Now, I’m not there yet but I think retirement could be a pretty cool place to be. But when I get there I don’t want to find a younger and clueless generation have messed it up.
I’d written most of this by the way before today’s announcement about increasing the pension age to 66….
Good, says the Economist, for older people to continue working, good for their health, happiness and for tax reasons. Patronising stuff. Most people when they get to their late 60s are slowing down physically a little, let’s be honest about that. And with less energy they’re supposed to compete with a younger generations of workers who have the energy – and don’t want older people around, certainly their bosses don’t.
At the same time as pensioners are urged back on to the job market we have 25% reductions in government departmental budgets promised, with a big job shakeout, so there will be just a few more people out there looking for the jobs which the older generation is trying to cling on to – or get back into.
In times of boom conditions and full employment (which are cyclical) there might be jobs. But not now.
Much talk also of part-time jobs: yes, that makes sense, but we’re a million years from a world where employers start negotiating pared-back, reduced-time contracts. How would this work in practice, and just what would these part-timers, coming in two or three days a week, or arriving at 10 and leaving at 4, do?

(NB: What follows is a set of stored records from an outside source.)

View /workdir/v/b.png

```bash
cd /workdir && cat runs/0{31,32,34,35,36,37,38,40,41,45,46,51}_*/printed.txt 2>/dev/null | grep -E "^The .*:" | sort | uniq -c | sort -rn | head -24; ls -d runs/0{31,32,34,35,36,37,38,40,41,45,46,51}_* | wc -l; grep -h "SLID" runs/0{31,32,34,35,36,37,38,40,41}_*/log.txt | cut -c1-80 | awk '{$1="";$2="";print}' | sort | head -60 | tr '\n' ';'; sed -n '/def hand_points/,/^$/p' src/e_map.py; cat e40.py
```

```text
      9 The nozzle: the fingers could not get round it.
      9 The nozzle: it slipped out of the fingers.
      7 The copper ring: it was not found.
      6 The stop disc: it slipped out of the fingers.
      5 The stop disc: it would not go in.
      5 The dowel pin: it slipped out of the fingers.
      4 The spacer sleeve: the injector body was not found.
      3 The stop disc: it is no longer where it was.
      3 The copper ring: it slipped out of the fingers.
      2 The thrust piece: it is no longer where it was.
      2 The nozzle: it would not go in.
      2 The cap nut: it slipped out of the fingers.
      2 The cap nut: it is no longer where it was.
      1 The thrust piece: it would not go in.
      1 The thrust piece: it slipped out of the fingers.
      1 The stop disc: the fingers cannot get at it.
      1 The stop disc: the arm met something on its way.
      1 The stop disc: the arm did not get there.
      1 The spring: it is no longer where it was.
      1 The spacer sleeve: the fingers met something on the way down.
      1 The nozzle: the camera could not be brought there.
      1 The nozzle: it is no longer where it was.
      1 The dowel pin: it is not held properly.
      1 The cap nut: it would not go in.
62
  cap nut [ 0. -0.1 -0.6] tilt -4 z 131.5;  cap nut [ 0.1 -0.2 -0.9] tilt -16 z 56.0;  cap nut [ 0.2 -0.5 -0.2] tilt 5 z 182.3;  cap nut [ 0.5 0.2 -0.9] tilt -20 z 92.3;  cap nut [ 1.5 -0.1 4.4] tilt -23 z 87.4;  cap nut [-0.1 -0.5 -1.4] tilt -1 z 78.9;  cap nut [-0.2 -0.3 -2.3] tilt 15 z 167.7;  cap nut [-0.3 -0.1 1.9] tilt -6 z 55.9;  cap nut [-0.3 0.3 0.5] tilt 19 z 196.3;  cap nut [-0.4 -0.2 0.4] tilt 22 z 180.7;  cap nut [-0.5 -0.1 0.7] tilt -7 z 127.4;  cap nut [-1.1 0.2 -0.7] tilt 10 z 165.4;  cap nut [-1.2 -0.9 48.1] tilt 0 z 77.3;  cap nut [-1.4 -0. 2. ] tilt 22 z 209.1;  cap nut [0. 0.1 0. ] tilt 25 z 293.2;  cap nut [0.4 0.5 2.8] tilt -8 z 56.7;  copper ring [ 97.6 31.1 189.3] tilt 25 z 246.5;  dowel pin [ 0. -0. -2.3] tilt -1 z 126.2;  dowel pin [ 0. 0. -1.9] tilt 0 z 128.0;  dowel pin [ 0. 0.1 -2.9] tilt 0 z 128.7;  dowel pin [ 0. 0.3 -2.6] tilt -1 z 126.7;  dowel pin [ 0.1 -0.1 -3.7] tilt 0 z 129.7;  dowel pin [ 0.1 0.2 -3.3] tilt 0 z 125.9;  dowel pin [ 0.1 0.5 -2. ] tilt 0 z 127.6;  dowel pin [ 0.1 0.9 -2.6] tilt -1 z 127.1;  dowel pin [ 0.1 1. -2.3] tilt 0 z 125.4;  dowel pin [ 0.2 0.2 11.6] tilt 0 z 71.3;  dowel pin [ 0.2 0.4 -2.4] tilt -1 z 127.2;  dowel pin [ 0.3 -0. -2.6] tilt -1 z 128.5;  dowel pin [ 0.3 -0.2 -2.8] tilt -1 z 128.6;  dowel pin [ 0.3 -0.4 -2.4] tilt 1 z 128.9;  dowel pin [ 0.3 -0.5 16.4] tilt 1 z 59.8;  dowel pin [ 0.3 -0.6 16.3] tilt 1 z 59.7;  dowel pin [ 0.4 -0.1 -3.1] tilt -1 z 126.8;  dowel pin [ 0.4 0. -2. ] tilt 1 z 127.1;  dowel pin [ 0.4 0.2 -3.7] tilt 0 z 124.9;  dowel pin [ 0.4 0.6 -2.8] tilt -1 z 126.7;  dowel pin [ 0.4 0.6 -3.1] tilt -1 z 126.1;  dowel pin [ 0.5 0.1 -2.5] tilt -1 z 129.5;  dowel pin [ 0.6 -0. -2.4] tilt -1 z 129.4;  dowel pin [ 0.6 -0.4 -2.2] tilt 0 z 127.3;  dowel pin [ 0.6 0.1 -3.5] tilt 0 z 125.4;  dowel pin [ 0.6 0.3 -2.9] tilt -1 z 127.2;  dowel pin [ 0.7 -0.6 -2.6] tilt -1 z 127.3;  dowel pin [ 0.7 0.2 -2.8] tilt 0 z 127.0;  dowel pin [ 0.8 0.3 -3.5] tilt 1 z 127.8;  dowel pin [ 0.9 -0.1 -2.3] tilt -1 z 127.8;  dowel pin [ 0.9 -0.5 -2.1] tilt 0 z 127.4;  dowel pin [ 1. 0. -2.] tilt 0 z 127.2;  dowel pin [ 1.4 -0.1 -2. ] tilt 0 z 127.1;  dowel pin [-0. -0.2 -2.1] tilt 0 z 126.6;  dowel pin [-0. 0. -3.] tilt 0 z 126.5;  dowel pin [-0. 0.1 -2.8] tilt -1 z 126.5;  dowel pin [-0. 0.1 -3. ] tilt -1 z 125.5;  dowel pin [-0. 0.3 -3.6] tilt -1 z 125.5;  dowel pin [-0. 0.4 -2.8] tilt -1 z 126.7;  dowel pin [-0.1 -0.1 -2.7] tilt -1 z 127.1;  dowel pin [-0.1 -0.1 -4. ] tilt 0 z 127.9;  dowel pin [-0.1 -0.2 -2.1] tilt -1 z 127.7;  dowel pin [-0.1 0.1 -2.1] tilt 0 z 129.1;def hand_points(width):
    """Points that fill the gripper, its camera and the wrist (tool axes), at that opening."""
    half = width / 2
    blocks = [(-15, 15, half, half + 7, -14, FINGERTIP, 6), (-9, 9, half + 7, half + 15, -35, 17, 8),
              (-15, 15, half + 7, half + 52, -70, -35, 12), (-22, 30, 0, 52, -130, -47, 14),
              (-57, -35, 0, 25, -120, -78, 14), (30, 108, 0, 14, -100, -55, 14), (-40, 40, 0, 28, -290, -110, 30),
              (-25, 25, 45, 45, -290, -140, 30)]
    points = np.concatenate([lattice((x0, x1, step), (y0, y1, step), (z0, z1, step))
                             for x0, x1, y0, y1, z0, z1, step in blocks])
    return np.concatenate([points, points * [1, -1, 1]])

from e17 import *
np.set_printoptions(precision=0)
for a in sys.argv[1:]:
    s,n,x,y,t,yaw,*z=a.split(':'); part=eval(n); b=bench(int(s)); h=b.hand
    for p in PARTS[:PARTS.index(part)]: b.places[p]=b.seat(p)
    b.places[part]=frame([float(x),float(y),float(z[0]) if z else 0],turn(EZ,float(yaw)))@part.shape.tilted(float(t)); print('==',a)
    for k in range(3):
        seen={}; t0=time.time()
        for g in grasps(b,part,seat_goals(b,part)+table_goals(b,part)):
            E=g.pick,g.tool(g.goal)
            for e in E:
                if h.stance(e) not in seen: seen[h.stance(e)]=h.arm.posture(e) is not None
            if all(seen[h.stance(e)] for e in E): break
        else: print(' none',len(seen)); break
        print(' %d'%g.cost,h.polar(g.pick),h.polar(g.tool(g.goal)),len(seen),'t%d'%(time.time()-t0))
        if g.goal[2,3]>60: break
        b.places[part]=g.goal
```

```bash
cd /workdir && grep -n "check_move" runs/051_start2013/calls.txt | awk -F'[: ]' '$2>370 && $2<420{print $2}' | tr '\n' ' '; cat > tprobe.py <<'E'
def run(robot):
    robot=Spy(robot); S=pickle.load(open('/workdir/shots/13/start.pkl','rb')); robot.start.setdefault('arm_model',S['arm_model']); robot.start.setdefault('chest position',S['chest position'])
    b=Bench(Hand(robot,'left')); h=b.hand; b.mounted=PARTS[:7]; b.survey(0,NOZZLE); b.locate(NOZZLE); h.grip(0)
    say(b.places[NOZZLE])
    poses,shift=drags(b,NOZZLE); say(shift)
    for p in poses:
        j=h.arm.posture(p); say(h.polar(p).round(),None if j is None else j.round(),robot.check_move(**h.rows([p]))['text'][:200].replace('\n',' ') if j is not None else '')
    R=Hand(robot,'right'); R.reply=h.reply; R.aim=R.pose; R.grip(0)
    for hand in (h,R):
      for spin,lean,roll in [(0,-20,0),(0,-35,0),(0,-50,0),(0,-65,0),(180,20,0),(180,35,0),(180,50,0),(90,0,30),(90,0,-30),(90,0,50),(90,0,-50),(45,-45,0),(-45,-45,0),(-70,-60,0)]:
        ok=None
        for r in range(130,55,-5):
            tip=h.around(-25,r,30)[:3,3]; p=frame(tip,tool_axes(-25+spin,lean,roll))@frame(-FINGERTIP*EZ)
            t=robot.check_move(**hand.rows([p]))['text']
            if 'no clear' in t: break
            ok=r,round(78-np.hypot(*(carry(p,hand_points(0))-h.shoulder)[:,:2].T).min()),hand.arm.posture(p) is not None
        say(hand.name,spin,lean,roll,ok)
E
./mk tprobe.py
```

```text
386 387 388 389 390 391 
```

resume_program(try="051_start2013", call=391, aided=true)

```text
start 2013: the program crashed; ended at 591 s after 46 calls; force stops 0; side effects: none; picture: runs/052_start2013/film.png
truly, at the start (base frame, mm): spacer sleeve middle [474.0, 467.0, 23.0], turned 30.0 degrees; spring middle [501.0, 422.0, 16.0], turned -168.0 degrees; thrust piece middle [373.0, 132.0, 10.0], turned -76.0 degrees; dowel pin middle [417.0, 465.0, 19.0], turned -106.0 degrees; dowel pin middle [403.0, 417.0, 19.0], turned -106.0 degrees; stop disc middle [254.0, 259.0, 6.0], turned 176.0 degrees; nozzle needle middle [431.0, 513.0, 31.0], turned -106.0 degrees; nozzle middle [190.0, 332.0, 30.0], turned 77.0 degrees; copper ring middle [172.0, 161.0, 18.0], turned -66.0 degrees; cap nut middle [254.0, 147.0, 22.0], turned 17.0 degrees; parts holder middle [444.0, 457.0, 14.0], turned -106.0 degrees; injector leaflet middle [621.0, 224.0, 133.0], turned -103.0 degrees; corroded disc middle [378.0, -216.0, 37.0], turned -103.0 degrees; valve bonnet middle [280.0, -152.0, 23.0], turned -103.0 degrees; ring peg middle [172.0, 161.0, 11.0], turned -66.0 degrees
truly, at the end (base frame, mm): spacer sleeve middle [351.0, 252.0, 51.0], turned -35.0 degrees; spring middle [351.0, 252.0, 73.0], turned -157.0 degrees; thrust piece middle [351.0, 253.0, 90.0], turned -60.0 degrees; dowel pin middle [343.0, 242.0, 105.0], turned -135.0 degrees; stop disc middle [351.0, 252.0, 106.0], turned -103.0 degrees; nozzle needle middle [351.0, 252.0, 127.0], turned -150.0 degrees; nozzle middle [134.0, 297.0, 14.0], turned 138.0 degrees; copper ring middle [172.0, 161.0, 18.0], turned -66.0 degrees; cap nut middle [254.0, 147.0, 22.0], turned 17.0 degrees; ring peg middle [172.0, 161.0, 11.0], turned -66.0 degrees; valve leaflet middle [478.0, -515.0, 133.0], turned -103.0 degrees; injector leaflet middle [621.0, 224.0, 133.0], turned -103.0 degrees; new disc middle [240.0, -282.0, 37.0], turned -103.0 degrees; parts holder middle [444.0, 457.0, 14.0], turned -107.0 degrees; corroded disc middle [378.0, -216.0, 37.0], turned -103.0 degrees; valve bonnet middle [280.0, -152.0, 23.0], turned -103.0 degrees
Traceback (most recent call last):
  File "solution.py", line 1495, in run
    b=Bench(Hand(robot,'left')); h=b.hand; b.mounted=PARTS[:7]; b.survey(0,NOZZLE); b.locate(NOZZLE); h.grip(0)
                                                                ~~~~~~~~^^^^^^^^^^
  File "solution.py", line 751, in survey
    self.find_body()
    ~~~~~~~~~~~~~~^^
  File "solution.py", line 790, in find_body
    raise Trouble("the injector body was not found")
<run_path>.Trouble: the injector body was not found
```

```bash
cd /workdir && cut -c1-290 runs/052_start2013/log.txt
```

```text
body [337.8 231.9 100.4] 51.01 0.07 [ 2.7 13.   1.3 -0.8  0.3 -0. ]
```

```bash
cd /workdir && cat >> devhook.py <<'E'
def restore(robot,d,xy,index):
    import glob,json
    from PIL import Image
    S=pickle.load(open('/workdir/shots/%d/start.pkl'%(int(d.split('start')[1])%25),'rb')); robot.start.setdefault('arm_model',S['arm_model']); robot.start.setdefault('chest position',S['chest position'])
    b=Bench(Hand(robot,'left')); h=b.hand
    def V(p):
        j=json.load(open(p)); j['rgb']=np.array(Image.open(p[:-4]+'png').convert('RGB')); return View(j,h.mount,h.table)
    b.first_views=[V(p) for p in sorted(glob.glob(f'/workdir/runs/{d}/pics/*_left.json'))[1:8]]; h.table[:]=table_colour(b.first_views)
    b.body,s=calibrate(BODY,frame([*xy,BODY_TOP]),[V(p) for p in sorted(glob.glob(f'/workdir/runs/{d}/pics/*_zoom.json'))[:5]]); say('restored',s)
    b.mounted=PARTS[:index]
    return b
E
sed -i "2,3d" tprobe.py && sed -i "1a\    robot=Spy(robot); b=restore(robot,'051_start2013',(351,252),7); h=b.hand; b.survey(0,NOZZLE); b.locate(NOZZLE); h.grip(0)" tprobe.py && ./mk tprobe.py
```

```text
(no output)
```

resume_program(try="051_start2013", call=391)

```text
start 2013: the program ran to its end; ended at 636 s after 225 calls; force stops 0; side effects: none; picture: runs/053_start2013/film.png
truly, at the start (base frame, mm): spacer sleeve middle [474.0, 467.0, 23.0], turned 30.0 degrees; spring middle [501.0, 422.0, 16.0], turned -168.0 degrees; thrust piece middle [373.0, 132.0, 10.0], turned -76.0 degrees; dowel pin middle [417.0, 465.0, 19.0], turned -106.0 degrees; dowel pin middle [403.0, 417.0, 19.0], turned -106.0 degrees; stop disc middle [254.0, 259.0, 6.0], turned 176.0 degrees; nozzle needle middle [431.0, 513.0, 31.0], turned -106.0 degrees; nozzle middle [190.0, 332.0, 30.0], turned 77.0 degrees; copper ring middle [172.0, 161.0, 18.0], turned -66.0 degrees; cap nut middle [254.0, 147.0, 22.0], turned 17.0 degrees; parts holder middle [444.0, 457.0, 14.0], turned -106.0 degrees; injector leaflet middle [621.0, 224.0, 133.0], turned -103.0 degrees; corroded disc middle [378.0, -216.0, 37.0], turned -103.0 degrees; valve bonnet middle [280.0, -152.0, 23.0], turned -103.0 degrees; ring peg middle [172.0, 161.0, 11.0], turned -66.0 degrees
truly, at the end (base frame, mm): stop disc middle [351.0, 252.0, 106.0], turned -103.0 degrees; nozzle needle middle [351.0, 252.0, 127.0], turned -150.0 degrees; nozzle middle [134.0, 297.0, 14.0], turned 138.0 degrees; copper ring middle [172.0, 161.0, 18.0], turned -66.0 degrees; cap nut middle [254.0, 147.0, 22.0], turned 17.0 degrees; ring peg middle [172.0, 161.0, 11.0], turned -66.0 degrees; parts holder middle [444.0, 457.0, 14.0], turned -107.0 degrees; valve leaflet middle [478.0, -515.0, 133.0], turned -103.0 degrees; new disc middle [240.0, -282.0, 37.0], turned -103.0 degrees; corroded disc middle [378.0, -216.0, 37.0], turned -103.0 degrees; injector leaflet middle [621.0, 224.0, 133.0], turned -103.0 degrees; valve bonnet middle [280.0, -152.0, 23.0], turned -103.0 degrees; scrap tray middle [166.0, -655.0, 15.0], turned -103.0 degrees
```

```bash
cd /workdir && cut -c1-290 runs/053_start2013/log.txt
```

Yes, it’s true, employers haven’t begun to buy into this notion, and unless we completely re-think the workplace they’re not likely to. We can all think of the sector we know best. Mine is book publishing, a profession where people tend to disappear after 40. Teaching: just how many teachers are still at their best in their 60s? Teaching the pre-tens and teens puts a unique stress on you. Basic office work: it’s possible, but just how long can anyone keep pushing paper for?
There’s much talk of the voluntary sector, of people getting out there and creating the big society. Polls tell us most people don’t want to get involved, as workers and parents they haven’t too much time. Who are the best people for getting involved in voluntary social activity – all that helping, caring, support, charity shops and much more? I’d suggest retired people in their 60s and 70s, putting in substantial amounts of time each week, but at their own pace.
We’ve also heard a lot recently about the babies of baby boomers getting back at the parents who have apparently done so well, benefiting from the irresponsible levels of debt built up over fifty years. There’s more than a touch of ageism here and in the wider argument. It’s a younger generation making assumptions about an older generation. Sadly there’s onlyKen Clarke there among the politicians to speak up – and he’s out of the policy loop.
Not for a moment am I arguing there isn’t a huge pension problem. But answers have to deal with realities of life as you live it in your 60s and not with the way others’ might imagine it.